I have to say it’s more exciting to see a mystery flavor from Pringles than from other brands. If the vast number of Pringles flavors has taught us anything, it’s that anything is possible for the food scientists who come up with new varieties for the potato crisp. They’ve done so many things with savory, cheesy, spicy, and sweet that these Walgreens-exclusive Mystery Flavor Pringles could be ANYTHING.
Its can looks similar to the Pringles Mystery Flavour that came out last year in Canada, minus the mandatory French. While this is the first year the U.S. is getting a cryptic-flavored crisp, our friends up north have had two years of mystery flavoured Pringles.
I could tell you what I think the flavor is, but I feel bad about ruining the mystery for some readers. I’m no a-hole on Twitter or Facebook who spoils long-awaited movie sequels and TV show series finales. So I wrote the non-food related paragraphs below to tell you what my guess is in a simple puzzle you can decipher using a fifth-grade code-breaking technique. Not interested in my guess? Feel free to skip the next three paragraphs.
Celebrating an eardiggers find is not worth celebrating. Hearing might be improved by it, though. Even though the risks of doing it might do the opposite of improving your hearing. Every doctor might tell you never to put anything smaller than your elbow in your ear. So maybe the cons outweigh the pros in this situation. You should probably let whatever is in your ear come out naturally.
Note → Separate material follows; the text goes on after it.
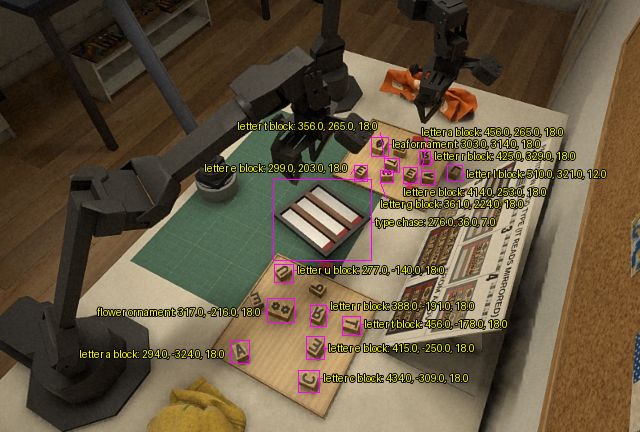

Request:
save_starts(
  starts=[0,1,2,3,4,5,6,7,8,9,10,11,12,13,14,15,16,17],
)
But, sometimes it’s hard to ignore the irritation it causes. Also, you have fingernails to help, so why not use them? Cleaning with your nails might be your best option if you don’t have anything that can provide instant relief. Or, if you can tolerate it for a while, you can buy ear wax removal drops. Note: do not use cotton swabs that can push the earwax further into your ear.
For some of you, this isn’t an issue because you have your nanobots to clean up the ear wax for you. Really rich people from a previous generation have dedicated ear sweepers who are on-call 24 hours a day, seven days a week. I don’t have any of those things. Eventually, when I win big in Vegas, I’ll have nanobots do the cleaning. So, until then, it’s fingernails and letting the ear wax come out naturally.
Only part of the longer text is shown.